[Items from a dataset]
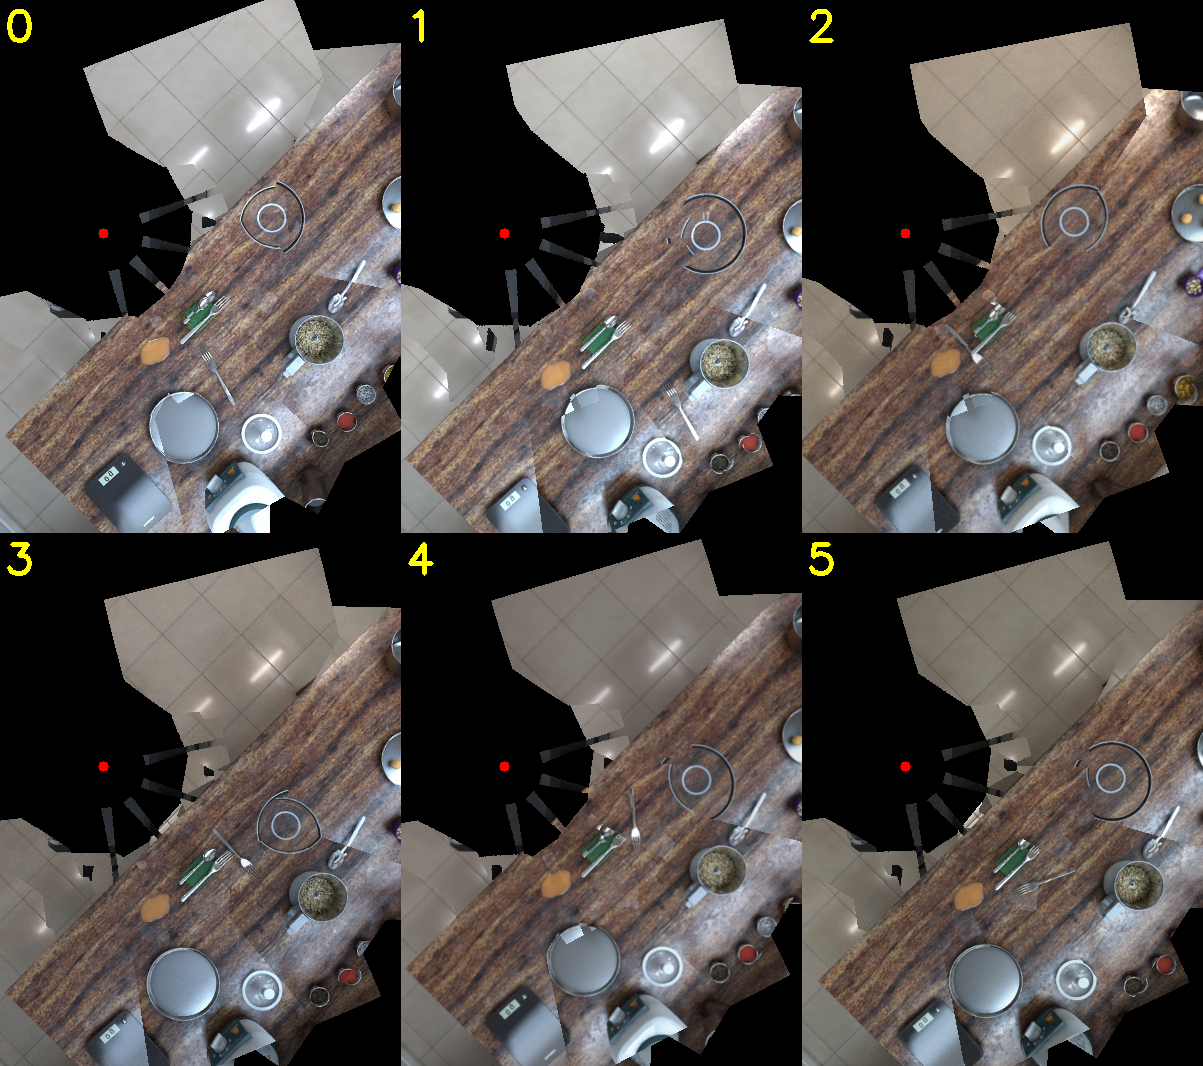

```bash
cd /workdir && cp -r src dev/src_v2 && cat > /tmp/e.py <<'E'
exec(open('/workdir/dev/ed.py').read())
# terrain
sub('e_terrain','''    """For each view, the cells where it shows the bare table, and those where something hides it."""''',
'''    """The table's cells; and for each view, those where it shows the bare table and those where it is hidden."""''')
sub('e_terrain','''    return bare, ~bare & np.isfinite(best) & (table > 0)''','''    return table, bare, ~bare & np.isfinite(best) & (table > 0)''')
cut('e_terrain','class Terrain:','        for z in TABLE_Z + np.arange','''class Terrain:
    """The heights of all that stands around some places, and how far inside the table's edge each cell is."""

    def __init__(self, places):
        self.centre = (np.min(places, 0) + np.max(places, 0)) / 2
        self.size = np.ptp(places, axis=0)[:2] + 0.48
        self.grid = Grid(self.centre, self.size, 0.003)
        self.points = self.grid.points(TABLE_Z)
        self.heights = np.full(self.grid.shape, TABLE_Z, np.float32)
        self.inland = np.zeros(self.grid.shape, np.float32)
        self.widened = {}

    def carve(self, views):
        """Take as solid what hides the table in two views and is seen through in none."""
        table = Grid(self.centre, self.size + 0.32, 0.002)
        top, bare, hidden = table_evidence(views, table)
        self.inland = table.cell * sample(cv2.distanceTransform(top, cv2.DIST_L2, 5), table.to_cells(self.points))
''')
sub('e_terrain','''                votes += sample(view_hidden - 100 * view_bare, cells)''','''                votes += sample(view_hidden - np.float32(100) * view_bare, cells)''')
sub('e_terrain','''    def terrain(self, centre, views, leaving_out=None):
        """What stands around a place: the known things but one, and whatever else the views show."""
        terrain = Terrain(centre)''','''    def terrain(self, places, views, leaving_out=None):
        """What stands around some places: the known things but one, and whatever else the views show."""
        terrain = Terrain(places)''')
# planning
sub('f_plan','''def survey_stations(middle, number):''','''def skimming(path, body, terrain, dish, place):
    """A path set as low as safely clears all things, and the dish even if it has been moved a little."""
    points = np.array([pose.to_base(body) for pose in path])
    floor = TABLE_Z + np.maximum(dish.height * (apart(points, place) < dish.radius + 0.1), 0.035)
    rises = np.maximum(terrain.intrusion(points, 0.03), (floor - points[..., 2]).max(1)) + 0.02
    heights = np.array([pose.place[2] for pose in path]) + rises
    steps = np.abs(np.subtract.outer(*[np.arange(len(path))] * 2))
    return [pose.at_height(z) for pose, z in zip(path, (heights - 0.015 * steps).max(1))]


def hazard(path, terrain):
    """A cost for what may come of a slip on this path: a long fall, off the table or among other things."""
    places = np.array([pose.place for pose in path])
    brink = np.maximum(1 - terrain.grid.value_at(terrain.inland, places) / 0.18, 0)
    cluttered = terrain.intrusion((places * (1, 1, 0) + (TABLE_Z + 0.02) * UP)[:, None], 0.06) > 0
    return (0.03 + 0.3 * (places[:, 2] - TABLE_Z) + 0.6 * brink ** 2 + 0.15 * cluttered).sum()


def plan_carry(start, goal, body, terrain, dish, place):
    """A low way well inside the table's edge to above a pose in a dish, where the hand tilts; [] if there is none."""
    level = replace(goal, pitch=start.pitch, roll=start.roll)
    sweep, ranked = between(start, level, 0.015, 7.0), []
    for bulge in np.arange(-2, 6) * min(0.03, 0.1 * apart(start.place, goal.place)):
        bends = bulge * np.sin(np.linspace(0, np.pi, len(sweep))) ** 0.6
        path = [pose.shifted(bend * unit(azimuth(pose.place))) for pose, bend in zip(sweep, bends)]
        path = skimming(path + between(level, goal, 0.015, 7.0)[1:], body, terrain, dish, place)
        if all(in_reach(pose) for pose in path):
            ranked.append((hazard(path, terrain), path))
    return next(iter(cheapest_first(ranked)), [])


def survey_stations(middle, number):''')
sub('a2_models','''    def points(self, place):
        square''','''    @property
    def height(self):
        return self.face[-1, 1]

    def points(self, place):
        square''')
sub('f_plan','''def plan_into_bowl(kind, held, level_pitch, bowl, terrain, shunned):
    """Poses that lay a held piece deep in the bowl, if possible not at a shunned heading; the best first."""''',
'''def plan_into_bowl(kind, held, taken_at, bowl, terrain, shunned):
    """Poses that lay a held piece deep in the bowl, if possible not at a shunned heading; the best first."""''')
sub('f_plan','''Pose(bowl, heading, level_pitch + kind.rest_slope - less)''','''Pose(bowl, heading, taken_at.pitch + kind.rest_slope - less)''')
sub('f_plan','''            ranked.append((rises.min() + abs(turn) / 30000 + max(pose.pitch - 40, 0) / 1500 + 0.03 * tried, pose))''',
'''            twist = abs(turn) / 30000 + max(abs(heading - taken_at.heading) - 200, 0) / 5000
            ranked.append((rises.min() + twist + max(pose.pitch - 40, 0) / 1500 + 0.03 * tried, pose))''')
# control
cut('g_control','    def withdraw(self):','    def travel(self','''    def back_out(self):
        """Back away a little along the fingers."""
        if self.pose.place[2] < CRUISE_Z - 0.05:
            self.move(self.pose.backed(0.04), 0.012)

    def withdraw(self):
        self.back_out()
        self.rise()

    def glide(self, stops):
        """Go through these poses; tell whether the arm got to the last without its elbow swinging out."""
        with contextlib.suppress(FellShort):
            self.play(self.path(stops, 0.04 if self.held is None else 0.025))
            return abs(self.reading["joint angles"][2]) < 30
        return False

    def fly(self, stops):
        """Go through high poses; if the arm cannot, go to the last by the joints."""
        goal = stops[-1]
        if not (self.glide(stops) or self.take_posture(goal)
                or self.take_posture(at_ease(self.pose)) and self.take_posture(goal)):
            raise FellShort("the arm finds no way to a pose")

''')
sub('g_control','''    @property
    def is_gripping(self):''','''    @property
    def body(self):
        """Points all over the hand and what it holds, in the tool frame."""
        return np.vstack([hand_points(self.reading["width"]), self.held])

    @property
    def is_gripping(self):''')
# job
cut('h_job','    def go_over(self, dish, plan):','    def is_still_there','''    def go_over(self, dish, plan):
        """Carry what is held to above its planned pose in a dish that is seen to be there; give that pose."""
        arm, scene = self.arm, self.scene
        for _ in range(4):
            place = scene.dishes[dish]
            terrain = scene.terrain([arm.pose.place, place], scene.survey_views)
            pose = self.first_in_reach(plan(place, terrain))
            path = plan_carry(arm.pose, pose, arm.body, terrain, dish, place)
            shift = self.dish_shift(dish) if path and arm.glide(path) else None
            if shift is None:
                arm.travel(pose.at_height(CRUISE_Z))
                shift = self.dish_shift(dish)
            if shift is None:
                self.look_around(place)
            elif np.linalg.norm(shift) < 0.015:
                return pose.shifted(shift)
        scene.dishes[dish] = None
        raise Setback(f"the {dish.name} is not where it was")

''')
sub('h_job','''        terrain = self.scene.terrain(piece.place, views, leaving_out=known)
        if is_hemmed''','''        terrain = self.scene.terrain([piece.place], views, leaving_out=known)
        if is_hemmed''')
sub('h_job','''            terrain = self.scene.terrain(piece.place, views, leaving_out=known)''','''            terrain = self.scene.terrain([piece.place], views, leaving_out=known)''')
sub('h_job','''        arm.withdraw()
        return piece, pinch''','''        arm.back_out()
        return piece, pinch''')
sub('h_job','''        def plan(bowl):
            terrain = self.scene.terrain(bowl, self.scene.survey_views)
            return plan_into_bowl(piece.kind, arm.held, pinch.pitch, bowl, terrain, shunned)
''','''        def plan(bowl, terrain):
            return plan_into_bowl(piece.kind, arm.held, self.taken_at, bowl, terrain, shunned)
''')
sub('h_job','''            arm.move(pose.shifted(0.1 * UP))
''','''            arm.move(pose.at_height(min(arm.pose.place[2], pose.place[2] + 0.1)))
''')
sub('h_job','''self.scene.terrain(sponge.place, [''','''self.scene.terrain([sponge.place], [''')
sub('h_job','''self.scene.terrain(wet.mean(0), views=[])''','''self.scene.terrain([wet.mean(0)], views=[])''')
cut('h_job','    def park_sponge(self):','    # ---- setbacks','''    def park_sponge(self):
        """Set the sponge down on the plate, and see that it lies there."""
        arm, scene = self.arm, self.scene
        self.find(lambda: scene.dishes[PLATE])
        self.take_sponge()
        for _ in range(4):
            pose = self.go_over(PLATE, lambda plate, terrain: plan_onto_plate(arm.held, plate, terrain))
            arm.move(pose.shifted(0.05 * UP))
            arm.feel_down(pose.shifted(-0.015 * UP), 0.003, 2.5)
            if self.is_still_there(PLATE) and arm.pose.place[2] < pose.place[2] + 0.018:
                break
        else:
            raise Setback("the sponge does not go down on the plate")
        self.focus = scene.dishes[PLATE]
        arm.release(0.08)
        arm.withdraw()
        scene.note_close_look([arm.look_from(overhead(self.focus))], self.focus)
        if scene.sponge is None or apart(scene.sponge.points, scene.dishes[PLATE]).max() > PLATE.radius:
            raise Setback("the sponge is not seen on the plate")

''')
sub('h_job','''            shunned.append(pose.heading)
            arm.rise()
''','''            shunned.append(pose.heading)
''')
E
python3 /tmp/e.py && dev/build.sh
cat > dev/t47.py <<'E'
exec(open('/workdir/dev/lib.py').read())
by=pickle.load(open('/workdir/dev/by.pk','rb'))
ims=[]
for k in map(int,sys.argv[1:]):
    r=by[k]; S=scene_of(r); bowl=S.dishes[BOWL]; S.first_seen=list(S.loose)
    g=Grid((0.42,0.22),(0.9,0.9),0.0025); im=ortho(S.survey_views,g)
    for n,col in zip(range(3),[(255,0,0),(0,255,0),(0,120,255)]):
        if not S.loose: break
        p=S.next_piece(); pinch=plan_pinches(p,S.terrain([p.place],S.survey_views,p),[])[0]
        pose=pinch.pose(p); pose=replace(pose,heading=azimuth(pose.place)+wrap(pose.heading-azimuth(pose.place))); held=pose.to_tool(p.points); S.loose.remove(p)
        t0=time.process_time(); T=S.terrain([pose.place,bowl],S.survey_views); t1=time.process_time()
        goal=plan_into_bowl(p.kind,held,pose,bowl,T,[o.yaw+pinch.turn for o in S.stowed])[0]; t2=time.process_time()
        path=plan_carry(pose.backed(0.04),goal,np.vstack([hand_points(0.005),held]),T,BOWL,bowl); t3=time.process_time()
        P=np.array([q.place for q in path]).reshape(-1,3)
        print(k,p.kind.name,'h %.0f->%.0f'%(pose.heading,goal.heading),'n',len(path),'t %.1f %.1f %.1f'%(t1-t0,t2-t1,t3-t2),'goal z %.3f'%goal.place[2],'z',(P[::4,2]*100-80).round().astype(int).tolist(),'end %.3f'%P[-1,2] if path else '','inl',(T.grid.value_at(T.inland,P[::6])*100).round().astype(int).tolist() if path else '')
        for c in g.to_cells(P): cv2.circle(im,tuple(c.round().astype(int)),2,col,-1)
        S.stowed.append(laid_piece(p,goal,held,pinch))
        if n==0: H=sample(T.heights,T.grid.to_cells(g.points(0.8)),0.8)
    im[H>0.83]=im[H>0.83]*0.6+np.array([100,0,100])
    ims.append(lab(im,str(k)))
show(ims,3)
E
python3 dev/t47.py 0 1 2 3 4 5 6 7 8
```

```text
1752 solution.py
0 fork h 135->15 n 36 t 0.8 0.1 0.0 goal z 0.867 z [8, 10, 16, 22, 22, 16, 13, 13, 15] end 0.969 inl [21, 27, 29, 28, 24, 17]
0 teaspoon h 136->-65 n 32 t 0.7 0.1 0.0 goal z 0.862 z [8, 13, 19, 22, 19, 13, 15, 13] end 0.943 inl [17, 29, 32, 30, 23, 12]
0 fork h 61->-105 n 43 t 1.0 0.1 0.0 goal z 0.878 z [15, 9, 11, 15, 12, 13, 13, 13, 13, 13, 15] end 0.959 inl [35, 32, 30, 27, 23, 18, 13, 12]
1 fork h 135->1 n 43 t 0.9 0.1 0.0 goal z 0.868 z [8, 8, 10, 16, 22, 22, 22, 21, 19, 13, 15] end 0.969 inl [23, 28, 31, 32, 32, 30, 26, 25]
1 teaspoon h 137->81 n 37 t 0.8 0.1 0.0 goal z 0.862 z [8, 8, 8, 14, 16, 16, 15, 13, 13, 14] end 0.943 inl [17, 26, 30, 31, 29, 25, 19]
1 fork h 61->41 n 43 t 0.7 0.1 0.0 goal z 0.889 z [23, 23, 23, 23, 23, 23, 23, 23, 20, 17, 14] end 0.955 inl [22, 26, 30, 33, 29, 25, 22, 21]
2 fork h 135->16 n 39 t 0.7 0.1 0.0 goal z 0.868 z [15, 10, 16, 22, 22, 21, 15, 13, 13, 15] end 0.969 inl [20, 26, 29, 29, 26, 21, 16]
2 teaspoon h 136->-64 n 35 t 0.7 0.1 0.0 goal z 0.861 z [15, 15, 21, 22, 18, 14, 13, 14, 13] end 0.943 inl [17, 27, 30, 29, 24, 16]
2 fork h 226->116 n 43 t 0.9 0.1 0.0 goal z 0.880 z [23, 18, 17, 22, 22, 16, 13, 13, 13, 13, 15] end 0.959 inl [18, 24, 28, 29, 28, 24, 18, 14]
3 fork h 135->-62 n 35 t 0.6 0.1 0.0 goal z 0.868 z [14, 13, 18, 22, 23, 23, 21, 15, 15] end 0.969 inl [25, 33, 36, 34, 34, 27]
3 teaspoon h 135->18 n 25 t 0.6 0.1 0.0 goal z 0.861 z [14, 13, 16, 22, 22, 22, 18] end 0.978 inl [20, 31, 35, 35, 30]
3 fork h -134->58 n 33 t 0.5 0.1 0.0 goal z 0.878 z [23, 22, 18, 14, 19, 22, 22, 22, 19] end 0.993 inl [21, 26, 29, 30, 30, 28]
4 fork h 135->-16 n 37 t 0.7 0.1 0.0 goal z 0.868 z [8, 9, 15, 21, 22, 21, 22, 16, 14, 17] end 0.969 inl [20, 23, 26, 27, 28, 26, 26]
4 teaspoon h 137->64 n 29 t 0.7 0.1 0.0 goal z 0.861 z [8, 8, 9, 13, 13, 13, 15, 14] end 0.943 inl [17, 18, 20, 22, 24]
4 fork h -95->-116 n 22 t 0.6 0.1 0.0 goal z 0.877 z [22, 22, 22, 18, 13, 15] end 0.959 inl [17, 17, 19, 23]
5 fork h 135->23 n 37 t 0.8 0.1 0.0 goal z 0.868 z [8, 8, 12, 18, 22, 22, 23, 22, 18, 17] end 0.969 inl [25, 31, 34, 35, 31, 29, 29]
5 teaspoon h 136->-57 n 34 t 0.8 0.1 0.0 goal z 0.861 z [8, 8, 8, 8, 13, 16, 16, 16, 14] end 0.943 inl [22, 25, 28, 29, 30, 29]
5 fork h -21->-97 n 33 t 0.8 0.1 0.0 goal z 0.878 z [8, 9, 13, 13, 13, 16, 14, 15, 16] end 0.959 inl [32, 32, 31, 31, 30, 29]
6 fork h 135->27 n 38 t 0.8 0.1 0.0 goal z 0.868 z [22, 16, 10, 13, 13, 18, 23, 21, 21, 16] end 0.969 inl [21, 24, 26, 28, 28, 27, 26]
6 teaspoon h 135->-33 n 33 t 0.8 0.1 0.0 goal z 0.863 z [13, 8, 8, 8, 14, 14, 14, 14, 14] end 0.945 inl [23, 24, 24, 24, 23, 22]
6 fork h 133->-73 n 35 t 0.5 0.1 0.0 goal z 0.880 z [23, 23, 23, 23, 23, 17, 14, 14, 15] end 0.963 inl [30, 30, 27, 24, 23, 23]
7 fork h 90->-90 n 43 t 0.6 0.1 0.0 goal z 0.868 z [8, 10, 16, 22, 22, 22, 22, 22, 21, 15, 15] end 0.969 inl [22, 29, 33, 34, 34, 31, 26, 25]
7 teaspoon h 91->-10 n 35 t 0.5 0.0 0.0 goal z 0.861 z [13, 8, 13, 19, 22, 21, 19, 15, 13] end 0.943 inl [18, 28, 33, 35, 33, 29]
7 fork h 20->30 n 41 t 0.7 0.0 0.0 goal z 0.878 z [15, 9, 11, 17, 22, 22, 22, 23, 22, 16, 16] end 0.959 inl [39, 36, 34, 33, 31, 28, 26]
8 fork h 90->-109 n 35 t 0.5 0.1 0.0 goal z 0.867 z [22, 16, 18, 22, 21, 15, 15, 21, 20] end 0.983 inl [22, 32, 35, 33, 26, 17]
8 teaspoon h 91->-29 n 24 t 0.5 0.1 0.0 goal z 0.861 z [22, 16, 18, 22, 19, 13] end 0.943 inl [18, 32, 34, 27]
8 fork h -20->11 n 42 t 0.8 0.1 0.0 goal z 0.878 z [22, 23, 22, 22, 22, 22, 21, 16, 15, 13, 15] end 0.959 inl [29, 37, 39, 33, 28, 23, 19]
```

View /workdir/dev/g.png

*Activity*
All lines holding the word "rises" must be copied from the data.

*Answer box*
    rises = np.maximum(terrain.intrusion(points, 0.03), (floor - points[..., 2]).max(1)) + 0.02
    heights = np.array([pose.place[2] for pose in path]) + rises
sub('f_plan','''            ranked.append((rises.min() + abs(turn) / 30000 + max(pose.pitch - 40, 0) / 1500 + 0.03 * tried, pose))''',
            ranked.append((rises.min() + twist + max(pose.pitch - 40, 0) / 1500 + 0.03 * tried, pose))''')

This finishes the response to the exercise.